Google Translate & DeepL

Pour les algorithmes de traduction, les infirmiers sont des infirmières

L’outil de traduction de Google n’échappe pas aux stéréotypes de genre. L’organisation AlgorithmWatch pointe du doigt le non respect de la féminisation (et parfois de la masculinisation) lors de la traduction de nombreux métiers, de et vers des langues européennes. Service concurrent, DeepL souffre de biais similaires.

(Source: Bermix Studio on Unsplash)
(Source: Bermix Studio on Unsplash)

Organisation à but non lucratif se consacrant à l'analyse des algorithmes, AlgorithmWatch pointe du doigt les stéréotypes de genre du service de traduction de Google. Ce dernier a notamment la fâcheuse tendance à ne pas prendre en compte la féminisation de nombreux métiers.

En saisissant la formule «vier Historikerinnen und Historiker» (quatre historiennes et historiens) dans le moteur de traduction du géant du web, les traductions vers le français, l'espagnol, l’italien ou encore le polonais ne contiennent plus la déclinaison féminine. Après vérification, la rédaction confirme: la traduction française est restreinte à «quatre historiens».
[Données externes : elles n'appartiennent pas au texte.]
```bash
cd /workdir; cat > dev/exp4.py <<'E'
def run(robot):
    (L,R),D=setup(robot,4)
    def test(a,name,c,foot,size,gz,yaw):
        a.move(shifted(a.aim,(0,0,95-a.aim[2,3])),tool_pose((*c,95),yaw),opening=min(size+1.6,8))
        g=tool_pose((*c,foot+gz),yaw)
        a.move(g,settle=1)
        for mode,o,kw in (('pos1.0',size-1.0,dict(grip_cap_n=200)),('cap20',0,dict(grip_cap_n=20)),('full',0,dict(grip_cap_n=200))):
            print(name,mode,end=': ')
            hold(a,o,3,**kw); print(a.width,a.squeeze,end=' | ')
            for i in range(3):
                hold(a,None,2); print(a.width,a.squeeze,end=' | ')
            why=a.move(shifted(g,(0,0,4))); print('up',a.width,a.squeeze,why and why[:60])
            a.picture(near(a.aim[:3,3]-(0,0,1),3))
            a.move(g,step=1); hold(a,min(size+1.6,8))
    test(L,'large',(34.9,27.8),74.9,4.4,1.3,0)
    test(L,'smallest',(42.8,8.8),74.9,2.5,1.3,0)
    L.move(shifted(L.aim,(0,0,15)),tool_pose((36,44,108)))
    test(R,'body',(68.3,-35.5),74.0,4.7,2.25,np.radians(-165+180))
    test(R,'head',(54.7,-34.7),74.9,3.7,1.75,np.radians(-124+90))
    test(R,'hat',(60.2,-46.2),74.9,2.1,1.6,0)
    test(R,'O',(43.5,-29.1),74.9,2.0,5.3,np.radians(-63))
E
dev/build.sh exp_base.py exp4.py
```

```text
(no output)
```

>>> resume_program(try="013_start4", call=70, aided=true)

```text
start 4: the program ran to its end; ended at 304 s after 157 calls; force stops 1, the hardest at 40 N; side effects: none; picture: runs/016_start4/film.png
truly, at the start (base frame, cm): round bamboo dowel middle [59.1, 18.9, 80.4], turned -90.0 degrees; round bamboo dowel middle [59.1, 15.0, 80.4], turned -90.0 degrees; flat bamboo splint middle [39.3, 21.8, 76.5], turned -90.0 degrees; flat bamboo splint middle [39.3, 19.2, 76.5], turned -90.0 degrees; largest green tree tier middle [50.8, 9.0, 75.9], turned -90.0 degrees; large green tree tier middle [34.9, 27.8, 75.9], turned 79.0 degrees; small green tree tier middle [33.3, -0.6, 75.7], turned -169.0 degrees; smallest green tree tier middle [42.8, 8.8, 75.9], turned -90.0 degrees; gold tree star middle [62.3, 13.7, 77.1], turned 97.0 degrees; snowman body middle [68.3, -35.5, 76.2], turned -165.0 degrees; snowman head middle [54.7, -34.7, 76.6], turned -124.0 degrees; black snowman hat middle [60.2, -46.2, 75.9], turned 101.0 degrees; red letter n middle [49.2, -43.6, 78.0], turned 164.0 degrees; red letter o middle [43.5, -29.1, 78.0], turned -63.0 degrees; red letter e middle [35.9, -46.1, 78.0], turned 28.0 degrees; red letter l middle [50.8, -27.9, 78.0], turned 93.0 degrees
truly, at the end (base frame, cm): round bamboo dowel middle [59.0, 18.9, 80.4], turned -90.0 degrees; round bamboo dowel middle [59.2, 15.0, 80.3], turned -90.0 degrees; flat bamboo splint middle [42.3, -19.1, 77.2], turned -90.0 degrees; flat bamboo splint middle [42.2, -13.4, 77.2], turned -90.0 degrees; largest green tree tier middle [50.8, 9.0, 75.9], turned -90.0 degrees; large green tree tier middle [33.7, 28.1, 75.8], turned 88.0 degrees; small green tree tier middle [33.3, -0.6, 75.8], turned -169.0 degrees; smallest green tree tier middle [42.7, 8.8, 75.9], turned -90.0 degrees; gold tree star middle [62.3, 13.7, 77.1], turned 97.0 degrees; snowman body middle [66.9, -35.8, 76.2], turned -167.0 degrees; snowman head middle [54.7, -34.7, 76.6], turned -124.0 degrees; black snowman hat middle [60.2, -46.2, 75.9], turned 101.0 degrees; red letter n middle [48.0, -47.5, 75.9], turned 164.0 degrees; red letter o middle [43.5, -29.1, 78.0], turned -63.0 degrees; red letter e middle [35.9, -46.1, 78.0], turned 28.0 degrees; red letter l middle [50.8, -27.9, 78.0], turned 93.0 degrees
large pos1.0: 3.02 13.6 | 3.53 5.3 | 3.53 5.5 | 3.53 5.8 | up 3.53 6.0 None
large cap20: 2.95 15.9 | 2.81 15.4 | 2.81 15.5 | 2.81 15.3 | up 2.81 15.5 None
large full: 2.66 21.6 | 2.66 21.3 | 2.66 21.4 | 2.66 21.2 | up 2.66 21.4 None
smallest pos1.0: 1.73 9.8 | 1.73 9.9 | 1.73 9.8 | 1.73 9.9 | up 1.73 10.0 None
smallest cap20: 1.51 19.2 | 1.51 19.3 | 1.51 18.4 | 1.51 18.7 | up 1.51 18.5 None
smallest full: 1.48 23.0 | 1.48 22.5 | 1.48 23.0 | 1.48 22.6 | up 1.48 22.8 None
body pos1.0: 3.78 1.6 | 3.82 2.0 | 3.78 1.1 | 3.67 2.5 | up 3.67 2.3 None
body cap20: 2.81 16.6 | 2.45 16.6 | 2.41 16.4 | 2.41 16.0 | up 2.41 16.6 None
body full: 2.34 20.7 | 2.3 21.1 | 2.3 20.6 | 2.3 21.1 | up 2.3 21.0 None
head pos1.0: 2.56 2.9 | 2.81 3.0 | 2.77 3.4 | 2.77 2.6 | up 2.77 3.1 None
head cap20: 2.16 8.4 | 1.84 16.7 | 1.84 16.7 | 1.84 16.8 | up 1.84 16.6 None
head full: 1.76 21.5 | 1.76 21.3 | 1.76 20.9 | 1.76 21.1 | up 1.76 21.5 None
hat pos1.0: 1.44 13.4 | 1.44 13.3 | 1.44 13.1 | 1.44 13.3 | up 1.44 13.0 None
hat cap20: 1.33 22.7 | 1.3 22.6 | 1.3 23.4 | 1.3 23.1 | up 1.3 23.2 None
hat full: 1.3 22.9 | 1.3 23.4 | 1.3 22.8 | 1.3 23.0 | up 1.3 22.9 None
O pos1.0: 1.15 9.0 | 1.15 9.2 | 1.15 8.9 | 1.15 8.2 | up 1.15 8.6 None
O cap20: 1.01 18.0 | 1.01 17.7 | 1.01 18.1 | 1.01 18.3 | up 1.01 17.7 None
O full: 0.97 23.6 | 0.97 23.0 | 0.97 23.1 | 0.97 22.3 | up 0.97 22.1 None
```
Le compte-rendu de la recherche menée par Nicolas Kayser-Bril pour AlgorithmWatch mentionne de nombreux autres exemples de biais similaires observés après l’analyse de 440 paires de traductions de et vers l'allemand, l'italien, le polonais, l'espagnol et le français. Par exemple, le nom féminin «la cheffe» et ses équivalents dans les autres langues testées n’est correctement traduit qu’en polonais. Au final, 182 traductions sur 440 se sont avérées fausses. «Dans leur grande majorité, les erreurs concernaient des formes féminines converties en leur équivalent masculin», explique le chercheur d’AlgorithmWatch.

DeepL aussi

Les stéréotypes de genre se vérifient toutefois dans les deux sens. Ainsi, une phrase avec le nom commun allemand «Der Krankenpfleger», c’est-à-dire l'infirmier, se masculinise en français. Considéré par beaucoup comme un meilleur outil de traduction en ligne que celui de Google, DeepL n’échappe pas à ce stéréotype. La rédaction l’a testé avec la phrase «Des Krankenpfleger war abwesend»: vers le français, on obtient «L'infirmière était absente» (et non «L'infirmier était absent»).

De façon plutôt cocasse, en omettant de mettre un K majuscule au nom de la phrase testée précédemment («Der krankenpfleger war abwesend.»), le biais n'opère plus et le moteur de traduction propose «L'aide-soignant était absent.» Enlevez le point, le biais apparaît à nouveau… Ces algorithmes sont décidément une boîte noire et leur logique est difficile à saisir.

Le chercheur d’AlgorithmWatch a demandé des explications à Google. La firme brandit l’excuse du «bridging», technique permettant de pallier le manque de volumes de données suffisants pour certaines paires de langues. «Le pontage linguistique en traduction signifie que pour traduire de X à Y, une troisième langue est introduite (E) en fonction de l'existence de données bilingues pour traduire X à E puis E à Y. La langue la plus couramment utilisée comme pont est l'anglais», confie un porte-parole de Google cité par le chercheur. La majorité des noms en anglais étant neutres en termes de genre, la féminisation ou masculinisation se perd donc en passant par la moulinette du traducteur automatique.

Il convient toutefois d’apporter une nuance importante. Dans son article, l'analyste d’AlgorithmWatch souligne en effet que son expérience ne reflète pas nécessairement les résultats de traduction de pages web ou de textes plus longs: «Dans certains cas, en particulier lorsque les mots voisins contiennent des formes féminines, Google traduit correctement les formes genrées.»